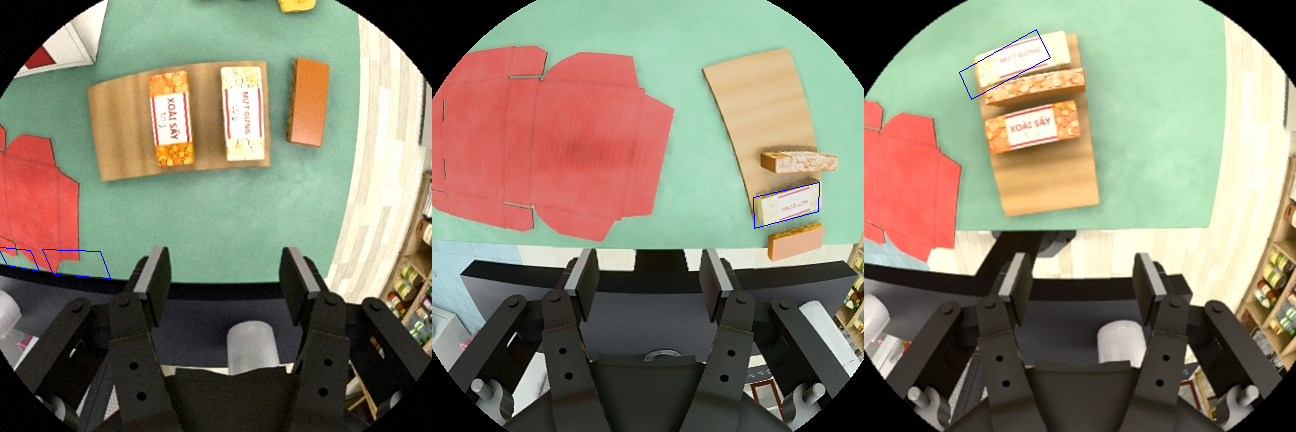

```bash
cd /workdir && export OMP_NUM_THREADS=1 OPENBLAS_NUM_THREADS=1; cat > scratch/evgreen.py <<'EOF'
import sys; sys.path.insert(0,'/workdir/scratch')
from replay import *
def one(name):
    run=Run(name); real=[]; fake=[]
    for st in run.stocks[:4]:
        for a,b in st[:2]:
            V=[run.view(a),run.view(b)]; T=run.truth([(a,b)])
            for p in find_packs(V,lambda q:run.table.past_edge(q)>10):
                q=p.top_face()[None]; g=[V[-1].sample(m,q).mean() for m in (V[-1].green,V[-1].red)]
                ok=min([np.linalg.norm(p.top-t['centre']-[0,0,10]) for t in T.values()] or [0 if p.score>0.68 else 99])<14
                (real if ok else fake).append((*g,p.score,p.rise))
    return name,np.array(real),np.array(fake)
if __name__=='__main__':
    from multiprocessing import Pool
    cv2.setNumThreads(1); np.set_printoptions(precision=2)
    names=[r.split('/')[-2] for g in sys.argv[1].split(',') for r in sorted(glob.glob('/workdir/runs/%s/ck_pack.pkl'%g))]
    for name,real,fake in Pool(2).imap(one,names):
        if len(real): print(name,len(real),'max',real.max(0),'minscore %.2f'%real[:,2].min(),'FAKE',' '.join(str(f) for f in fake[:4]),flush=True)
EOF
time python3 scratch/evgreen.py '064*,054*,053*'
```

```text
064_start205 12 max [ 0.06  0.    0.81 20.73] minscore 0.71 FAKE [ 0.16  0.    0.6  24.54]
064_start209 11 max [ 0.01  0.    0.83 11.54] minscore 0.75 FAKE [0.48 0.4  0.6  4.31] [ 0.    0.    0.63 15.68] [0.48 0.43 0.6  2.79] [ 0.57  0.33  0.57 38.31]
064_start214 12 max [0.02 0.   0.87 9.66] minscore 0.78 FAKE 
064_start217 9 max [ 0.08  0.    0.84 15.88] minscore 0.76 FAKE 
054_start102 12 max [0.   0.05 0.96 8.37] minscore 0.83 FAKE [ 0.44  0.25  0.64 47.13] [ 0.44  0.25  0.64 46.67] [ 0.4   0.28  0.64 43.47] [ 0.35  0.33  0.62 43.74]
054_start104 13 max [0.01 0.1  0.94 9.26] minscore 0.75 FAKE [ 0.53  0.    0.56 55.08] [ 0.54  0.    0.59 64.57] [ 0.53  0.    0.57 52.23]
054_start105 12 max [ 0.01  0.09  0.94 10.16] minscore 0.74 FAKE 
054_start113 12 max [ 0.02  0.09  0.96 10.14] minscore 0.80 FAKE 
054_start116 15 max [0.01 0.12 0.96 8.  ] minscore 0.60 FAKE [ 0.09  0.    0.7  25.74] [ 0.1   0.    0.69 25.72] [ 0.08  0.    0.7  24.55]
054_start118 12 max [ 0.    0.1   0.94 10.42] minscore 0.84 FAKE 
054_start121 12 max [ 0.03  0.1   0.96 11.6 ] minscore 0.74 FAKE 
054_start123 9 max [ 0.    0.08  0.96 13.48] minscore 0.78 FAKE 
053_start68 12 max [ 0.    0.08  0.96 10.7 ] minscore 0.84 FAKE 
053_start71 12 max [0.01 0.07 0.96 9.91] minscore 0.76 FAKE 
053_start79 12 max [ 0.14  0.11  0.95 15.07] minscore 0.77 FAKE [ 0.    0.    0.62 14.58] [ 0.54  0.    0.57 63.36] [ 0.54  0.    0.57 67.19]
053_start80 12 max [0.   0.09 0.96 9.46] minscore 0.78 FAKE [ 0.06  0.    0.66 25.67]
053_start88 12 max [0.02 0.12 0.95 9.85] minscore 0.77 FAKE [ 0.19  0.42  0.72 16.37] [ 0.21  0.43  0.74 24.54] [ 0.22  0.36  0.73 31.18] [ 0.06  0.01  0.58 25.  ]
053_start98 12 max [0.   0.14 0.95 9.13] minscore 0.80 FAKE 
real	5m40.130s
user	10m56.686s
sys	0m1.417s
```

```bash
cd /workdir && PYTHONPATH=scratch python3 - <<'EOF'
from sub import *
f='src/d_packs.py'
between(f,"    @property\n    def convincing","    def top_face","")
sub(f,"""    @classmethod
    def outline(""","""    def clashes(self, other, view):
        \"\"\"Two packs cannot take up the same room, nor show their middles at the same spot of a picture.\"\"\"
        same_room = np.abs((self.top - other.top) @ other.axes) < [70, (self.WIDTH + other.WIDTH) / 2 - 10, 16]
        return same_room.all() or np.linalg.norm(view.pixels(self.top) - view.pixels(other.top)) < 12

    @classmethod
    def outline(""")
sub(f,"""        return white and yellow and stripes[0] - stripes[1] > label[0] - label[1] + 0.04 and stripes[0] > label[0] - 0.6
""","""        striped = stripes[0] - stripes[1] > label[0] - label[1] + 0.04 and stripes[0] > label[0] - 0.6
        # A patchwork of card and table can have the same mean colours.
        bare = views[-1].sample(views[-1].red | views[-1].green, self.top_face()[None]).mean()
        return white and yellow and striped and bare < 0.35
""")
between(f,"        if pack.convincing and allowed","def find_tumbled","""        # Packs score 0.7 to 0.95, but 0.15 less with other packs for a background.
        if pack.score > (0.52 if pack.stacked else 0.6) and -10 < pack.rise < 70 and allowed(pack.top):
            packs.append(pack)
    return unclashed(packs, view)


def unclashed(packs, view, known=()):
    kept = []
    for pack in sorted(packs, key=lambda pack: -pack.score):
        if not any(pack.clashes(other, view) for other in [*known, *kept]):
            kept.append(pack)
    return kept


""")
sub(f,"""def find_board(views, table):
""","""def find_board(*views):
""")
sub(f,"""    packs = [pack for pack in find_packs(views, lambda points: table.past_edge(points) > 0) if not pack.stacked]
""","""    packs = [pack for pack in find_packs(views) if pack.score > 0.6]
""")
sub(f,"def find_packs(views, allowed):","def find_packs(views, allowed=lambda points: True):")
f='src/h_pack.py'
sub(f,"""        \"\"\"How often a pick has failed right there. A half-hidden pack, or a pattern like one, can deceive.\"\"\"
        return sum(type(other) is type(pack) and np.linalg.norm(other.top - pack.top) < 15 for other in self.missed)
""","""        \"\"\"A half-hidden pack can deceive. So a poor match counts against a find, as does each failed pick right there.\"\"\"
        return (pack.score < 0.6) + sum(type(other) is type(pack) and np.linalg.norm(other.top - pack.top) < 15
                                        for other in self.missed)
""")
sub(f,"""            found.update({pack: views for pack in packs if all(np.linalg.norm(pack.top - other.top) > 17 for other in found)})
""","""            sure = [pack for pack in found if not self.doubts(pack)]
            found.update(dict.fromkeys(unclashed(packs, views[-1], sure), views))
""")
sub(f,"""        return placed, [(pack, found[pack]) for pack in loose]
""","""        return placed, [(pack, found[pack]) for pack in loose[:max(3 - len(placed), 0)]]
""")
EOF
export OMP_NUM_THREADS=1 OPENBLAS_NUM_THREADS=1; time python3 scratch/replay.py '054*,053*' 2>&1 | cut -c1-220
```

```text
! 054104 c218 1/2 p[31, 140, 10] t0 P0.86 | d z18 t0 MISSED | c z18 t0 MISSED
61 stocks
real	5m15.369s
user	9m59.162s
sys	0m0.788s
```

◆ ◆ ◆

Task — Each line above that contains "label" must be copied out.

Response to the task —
sub(f,"""        return white and yellow and stripes[0] - stripes[1] > label[0] - label[1] + 0.04 and stripes[0] > label[0] - 0.6
""","""        striped = stripes[0] - stripes[1] > label[0] - label[1] + 0.04 and stripes[0] > label[0] - 0.6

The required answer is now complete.